Personal information
- Full name: Oleksandr Serhiyovych Spivak
- Date of birth: 6 January 1975 (age 50)
- Place of birth: Mariupol, Ukraine
- Height: 1.76 m (5 ft 9 in)
- Position(s): Attacking midfielder

Senior career*
- Years: Team / Apps / (Gls)
- 1992–1993: Silur Khartsyzsk / 33 / (3)
- 1994: Stal Mielec / 16 / (0)
- 1994: SC Odesa / 9 / (2)
- 1994–1995: Chornomorets Odesa / 19 / (0)
- 1995–1998: Shakhtar Donetsk / 61 / (9)
- 1997–1998: → Shakhtar-2 Donetsk / 17 / (6)
- 1998: → Stal Alchevsk (loan) / 1 / (0)
- 1998–1999: Zirka Kirovohrad / 21 / (3)
- 1998: → Zirka-2 Kirovohrad / 2 / (0)
- 1999–2000: Metalurh Zaporizhzhia / 23 / (2)
- 1999–2000: → Metalurh-2 Zaporizhzhia / 1 / (0)
- 2000–2007: Zenit Saint Petersburg / 145 / (33)
- Total:  / 348 / (58)

International career
- 2001–2002: Ukraine / 3 / (0)

= Oleksandr Spivak =

Ukrainian footballer

Oleksandr Serhiyovych Spivak (born 6 January 1975) is a Ukrainian former professional footballer who played as an attacking midfielder.
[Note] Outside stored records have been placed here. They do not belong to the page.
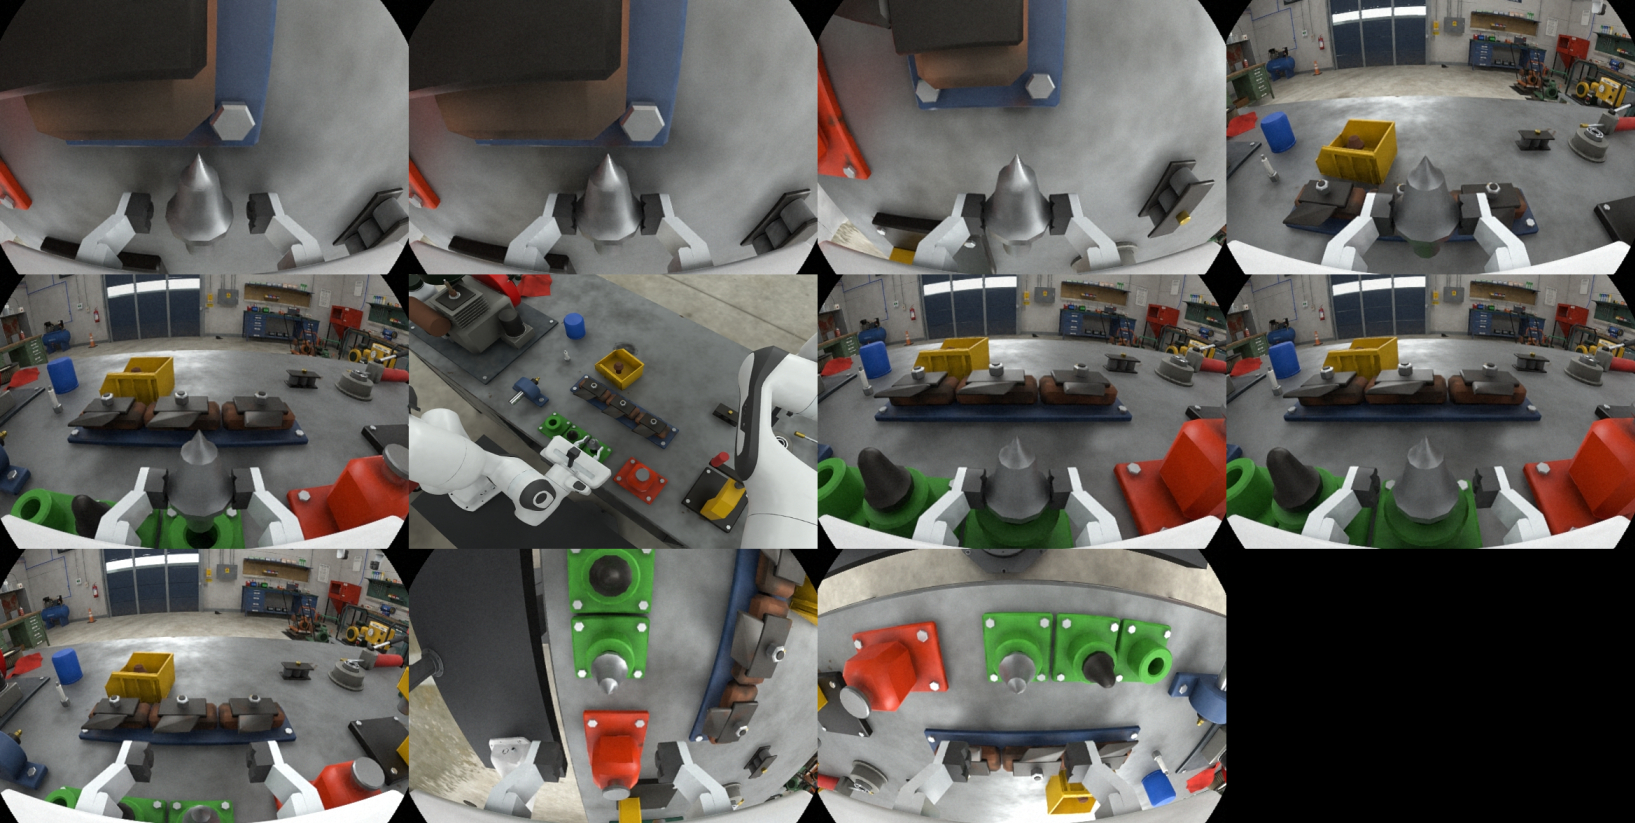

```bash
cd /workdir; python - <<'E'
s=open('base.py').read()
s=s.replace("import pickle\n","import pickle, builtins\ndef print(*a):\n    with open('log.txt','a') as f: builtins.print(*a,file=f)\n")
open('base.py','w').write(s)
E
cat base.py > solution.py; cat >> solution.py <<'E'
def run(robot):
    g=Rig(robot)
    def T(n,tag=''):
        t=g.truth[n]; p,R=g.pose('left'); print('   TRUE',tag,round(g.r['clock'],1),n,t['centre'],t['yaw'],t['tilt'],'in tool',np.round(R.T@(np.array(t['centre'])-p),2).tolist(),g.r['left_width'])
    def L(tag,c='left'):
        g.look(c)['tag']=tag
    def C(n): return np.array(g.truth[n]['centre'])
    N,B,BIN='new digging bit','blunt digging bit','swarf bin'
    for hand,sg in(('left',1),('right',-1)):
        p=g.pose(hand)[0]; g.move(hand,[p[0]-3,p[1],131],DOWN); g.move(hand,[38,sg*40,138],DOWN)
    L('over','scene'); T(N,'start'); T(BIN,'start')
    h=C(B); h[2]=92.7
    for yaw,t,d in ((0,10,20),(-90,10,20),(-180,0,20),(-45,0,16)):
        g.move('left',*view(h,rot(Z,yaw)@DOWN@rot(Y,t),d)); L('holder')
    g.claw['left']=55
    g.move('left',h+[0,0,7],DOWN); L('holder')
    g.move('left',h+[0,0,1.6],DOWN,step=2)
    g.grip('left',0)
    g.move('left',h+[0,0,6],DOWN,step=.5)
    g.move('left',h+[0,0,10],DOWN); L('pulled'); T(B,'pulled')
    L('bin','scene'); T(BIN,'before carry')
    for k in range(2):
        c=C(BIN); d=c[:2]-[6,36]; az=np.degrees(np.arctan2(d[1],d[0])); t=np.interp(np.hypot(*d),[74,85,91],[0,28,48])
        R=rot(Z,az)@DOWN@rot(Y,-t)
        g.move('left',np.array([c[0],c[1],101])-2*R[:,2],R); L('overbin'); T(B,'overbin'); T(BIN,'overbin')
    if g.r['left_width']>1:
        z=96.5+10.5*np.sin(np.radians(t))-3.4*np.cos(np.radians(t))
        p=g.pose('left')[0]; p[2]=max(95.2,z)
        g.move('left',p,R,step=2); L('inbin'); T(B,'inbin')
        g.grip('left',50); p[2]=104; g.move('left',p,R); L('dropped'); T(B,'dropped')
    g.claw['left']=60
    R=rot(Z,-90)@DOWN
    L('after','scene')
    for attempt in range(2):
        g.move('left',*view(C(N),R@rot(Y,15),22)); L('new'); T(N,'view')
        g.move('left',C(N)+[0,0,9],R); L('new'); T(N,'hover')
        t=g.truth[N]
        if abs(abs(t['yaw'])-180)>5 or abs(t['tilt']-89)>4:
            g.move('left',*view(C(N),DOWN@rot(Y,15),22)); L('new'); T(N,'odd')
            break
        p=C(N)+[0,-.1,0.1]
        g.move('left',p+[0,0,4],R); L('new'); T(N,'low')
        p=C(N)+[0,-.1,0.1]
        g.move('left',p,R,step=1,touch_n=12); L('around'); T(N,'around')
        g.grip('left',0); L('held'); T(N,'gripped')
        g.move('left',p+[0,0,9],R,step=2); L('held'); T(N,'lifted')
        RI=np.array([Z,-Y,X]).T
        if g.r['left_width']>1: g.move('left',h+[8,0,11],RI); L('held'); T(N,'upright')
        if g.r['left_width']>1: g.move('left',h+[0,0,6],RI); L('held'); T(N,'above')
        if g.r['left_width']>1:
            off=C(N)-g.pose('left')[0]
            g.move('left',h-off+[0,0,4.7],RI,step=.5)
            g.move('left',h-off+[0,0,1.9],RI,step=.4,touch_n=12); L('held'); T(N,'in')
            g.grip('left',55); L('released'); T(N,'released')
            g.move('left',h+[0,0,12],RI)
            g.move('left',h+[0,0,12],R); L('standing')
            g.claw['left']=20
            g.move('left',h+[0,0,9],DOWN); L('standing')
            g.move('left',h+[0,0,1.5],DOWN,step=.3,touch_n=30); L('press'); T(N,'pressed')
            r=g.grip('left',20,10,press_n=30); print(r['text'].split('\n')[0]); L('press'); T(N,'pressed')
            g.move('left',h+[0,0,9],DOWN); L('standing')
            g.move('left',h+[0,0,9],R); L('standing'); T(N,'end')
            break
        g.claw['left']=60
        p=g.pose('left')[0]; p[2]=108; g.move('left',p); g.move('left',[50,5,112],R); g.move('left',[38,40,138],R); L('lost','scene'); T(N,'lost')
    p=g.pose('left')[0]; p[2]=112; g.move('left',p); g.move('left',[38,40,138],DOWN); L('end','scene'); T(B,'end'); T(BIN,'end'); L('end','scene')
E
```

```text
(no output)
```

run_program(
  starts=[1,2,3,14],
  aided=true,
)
He retired in 2007 after a seven-year long stint with Zenit Saint Petersburg. Before coming to Zenit, Spivak has been with multiple clubs including Silur Khartsyzsk, Stal Mielec, SC Odesa, Shakhtar Donetsk, Stal Alchevsk, Metallurg, Zirka Kirovohrad, Chornomorets Odesa. A former Ukrainian international, Spivak also has Russian citizenship.